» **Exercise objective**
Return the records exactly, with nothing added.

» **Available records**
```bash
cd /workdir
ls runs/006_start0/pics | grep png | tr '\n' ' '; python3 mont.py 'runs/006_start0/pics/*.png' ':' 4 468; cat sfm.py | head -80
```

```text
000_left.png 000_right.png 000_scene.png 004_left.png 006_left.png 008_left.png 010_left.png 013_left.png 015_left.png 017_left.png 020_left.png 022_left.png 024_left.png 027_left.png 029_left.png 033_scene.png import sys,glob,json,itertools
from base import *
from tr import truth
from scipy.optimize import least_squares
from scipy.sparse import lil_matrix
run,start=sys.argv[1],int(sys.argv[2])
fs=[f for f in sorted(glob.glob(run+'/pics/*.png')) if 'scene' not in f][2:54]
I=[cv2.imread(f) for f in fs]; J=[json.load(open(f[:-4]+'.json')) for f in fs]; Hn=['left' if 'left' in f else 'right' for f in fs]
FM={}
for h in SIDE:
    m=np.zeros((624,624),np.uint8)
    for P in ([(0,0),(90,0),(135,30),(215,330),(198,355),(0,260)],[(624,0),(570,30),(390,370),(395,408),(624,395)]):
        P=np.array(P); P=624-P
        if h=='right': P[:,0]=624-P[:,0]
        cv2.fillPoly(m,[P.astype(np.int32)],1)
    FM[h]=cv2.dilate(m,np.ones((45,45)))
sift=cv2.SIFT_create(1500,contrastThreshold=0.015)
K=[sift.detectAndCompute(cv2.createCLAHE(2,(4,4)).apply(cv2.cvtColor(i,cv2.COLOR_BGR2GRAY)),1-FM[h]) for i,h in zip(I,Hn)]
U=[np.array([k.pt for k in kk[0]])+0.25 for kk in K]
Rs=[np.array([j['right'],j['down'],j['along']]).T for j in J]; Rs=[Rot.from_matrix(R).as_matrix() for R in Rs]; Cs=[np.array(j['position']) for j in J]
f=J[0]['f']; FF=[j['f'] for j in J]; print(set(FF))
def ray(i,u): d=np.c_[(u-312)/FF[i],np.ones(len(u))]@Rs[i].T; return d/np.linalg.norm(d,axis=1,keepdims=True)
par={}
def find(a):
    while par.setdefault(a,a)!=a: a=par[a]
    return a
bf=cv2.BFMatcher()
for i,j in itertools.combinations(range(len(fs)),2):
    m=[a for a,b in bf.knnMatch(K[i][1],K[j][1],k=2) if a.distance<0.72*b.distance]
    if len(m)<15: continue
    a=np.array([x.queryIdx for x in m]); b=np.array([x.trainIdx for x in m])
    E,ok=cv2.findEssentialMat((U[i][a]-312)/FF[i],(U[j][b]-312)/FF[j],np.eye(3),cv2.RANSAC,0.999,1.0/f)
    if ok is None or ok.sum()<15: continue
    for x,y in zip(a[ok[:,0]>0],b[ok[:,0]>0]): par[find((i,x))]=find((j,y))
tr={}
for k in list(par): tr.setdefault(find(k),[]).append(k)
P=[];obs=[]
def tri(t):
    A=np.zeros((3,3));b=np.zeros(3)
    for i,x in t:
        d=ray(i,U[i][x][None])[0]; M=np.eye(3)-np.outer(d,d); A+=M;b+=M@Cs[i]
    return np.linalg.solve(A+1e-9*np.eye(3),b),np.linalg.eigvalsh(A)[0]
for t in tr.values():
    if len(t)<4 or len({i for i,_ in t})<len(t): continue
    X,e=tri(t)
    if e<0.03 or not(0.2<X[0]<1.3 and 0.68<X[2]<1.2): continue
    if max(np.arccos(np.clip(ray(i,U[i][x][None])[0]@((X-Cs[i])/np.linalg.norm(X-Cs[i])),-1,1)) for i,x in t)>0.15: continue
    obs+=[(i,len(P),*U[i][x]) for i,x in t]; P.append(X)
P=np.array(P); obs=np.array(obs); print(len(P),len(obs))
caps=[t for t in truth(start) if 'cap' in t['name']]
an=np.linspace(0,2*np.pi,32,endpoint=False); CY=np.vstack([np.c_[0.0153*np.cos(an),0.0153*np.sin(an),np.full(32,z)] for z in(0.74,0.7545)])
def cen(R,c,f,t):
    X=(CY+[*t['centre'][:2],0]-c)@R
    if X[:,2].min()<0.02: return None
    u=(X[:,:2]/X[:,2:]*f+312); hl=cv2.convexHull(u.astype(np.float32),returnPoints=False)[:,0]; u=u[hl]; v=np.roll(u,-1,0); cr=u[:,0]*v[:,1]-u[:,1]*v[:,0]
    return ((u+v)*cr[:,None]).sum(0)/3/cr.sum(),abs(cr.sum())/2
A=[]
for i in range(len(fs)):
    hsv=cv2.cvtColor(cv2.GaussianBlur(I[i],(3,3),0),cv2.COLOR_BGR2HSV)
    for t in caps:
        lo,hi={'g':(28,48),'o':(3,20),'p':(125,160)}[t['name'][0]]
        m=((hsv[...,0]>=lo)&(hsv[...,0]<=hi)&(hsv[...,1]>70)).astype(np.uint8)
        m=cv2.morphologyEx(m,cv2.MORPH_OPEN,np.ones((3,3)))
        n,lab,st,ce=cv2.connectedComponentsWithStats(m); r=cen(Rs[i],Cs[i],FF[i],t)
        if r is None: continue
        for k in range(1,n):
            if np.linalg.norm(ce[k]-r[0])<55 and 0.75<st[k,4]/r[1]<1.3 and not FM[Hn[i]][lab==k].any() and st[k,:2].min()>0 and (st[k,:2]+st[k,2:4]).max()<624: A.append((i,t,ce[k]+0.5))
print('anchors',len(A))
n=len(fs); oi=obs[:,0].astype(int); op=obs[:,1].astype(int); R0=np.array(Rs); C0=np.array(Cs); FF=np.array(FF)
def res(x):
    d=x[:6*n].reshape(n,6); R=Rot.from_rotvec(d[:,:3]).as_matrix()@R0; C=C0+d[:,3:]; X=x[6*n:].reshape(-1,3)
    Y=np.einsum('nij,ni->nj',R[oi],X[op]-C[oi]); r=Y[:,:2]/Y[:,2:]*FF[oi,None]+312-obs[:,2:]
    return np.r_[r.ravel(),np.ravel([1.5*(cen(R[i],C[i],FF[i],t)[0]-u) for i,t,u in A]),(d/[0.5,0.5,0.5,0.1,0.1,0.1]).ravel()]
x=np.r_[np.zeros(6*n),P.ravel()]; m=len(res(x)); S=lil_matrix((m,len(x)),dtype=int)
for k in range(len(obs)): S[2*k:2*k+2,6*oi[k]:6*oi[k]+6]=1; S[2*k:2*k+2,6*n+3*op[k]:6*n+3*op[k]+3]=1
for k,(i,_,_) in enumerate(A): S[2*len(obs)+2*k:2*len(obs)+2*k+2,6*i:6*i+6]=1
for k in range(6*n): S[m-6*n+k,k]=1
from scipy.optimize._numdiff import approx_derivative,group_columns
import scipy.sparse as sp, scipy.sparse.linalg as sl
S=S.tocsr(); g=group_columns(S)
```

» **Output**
```bash
cd /workdir
ls runs/006_start0/pics | grep png | tr '\n' ' '; python3 mont.py 'runs/006_start0/pics/*.png' ':' 4 468; cat sfm.py | head -80
```

```text
000_left.png 000_right.png 000_scene.png 004_left.png 006_left.png 008_left.png 010_left.png 013_left.png 015_left.png 017_left.png 020_left.png 022_left.png 024_left.png 027_left.png 029_left.png 033_scene.png import sys,glob,json,itertools
from base import *
from tr import truth
from scipy.optimize import least_squares
from scipy.sparse import lil_matrix
run,start=sys.argv[1],int(sys.argv[2])
fs=[f for f in sorted(glob.glob(run+'/pics/*.png')) if 'scene' not in f][2:54]
I=[cv2.imread(f) for f in fs]; J=[json.load(open(f[:-4]+'.json')) for f in fs]; Hn=['left' if 'left' in f else 'right' for f in fs]
FM={}
for h in SIDE:
    m=np.zeros((624,624),np.uint8)
    for P in ([(0,0),(90,0),(135,30),(215,330),(198,355),(0,260)],[(624,0),(570,30),(390,370),(395,408),(624,395)]):
        P=np.array(P); P=624-P
        if h=='right': P[:,0]=624-P[:,0]
        cv2.fillPoly(m,[P.astype(np.int32)],1)
    FM[h]=cv2.dilate(m,np.ones((45,45)))
sift=cv2.SIFT_create(1500,contrastThreshold=0.015)
K=[sift.detectAndCompute(cv2.createCLAHE(2,(4,4)).apply(cv2.cvtColor(i,cv2.COLOR_BGR2GRAY)),1-FM[h]) for i,h in zip(I,Hn)]
U=[np.array([k.pt for k in kk[0]])+0.25 for kk in K]
Rs=[np.array([j['right'],j['down'],j['along']]).T for j in J]; Rs=[Rot.from_matrix(R).as_matrix() for R in Rs]; Cs=[np.array(j['position']) for j in J]
f=J[0]['f']; FF=[j['f'] for j in J]; print(set(FF))
def ray(i,u): d=np.c_[(u-312)/FF[i],np.ones(len(u))]@Rs[i].T; return d/np.linalg.norm(d,axis=1,keepdims=True)
par={}
def find(a):
    while par.setdefault(a,a)!=a: a=par[a]
    return a
bf=cv2.BFMatcher()
for i,j in itertools.combinations(range(len(fs)),2):
    m=[a for a,b in bf.knnMatch(K[i][1],K[j][1],k=2) if a.distance<0.72*b.distance]
    if len(m)<15: continue
    a=np.array([x.queryIdx for x in m]); b=np.array([x.trainIdx for x in m])
    E,ok=cv2.findEssentialMat((U[i][a]-312)/FF[i],(U[j][b]-312)/FF[j],np.eye(3),cv2.RANSAC,0.999,1.0/f)
    if ok is None or ok.sum()<15: continue
    for x,y in zip(a[ok[:,0]>0],b[ok[:,0]>0]): par[find((i,x))]=find((j,y))
tr={}
for k in list(par): tr.setdefault(find(k),[]).append(k)
P=[];obs=[]
def tri(t):
    A=np.zeros((3,3));b=np.zeros(3)
    for i,x in t:
        d=ray(i,U[i][x][None])[0]; M=np.eye(3)-np.outer(d,d); A+=M;b+=M@Cs[i]
    return np.linalg.solve(A+1e-9*np.eye(3),b),np.linalg.eigvalsh(A)[0]
for t in tr.values():
    if len(t)<4 or len({i for i,_ in t})<len(t): continue
    X,e=tri(t)
    if e<0.03 or not(0.2<X[0]<1.3 and 0.68<X[2]<1.2): continue
    if max(np.arccos(np.clip(ray(i,U[i][x][None])[0]@((X-Cs[i])/np.linalg.norm(X-Cs[i])),-1,1)) for i,x in t)>0.15: continue
    obs+=[(i,len(P),*U[i][x]) for i,x in t]; P.append(X)
P=np.array(P); obs=np.array(obs); print(len(P),len(obs))
caps=[t for t in truth(start) if 'cap' in t['name']]
an=np.linspace(0,2*np.pi,32,endpoint=False); CY=np.vstack([np.c_[0.0153*np.cos(an),0.0153*np.sin(an),np.full(32,z)] for z in(0.74,0.7545)])
def cen(R,c,f,t):
    X=(CY+[*t['centre'][:2],0]-c)@R
    if X[:,2].min()<0.02: return None
    u=(X[:,:2]/X[:,2:]*f+312); hl=cv2.convexHull(u.astype(np.float32),returnPoints=False)[:,0]; u=u[hl]; v=np.roll(u,-1,0); cr=u[:,0]*v[:,1]-u[:,1]*v[:,0]
    return ((u+v)*cr[:,None]).sum(0)/3/cr.sum(),abs(cr.sum())/2
A=[]
for i in range(len(fs)):
    hsv=cv2.cvtColor(cv2.GaussianBlur(I[i],(3,3),0),cv2.COLOR_BGR2HSV)
    for t in caps:
        lo,hi={'g':(28,48),'o':(3,20),'p':(125,160)}[t['name'][0]]
        m=((hsv[...,0]>=lo)&(hsv[...,0]<=hi)&(hsv[...,1]>70)).astype(np.uint8)
        m=cv2.morphologyEx(m,cv2.MORPH_OPEN,np.ones((3,3)))
        n,lab,st,ce=cv2.connectedComponentsWithStats(m); r=cen(Rs[i],Cs[i],FF[i],t)
        if r is None: continue
        for k in range(1,n):
            if np.linalg.norm(ce[k]-r[0])<55 and 0.75<st[k,4]/r[1]<1.3 and not FM[Hn[i]][lab==k].any() and st[k,:2].min()>0 and (st[k,:2]+st[k,2:4]).max()<624: A.append((i,t,ce[k]+0.5))
print('anchors',len(A))
n=len(fs); oi=obs[:,0].astype(int); op=obs[:,1].astype(int); R0=np.array(Rs); C0=np.array(Cs); FF=np.array(FF)
def res(x):
    d=x[:6*n].reshape(n,6); R=Rot.from_rotvec(d[:,:3]).as_matrix()@R0; C=C0+d[:,3:]; X=x[6*n:].reshape(-1,3)
    Y=np.einsum('nij,ni->nj',R[oi],X[op]-C[oi]); r=Y[:,:2]/Y[:,2:]*FF[oi,None]+312-obs[:,2:]
    return np.r_[r.ravel(),np.ravel([1.5*(cen(R[i],C[i],FF[i],t)[0]-u) for i,t,u in A]),(d/[0.5,0.5,0.5,0.1,0.1,0.1]).ravel()]
x=np.r_[np.zeros(6*n),P.ravel()]; m=len(res(x)); S=lil_matrix((m,len(x)),dtype=int)
for k in range(len(obs)): S[2*k:2*k+2,6*oi[k]:6*oi[k]+6]=1; S[2*k:2*k+2,6*n+3*op[k]:6*n+3*op[k]+3]=1
for k,(i,_,_) in enumerate(A): S[2*len(obs)+2*k:2*len(obs)+2*k+2,6*i:6*i+6]=1
for k in range(6*n): S[m-6*n+k,k]=1
from scipy.optimize._numdiff import approx_derivative,group_columns
import scipy.sparse as sp, scipy.sparse.linalg as sl
S=S.tocsr(); g=group_columns(S)
```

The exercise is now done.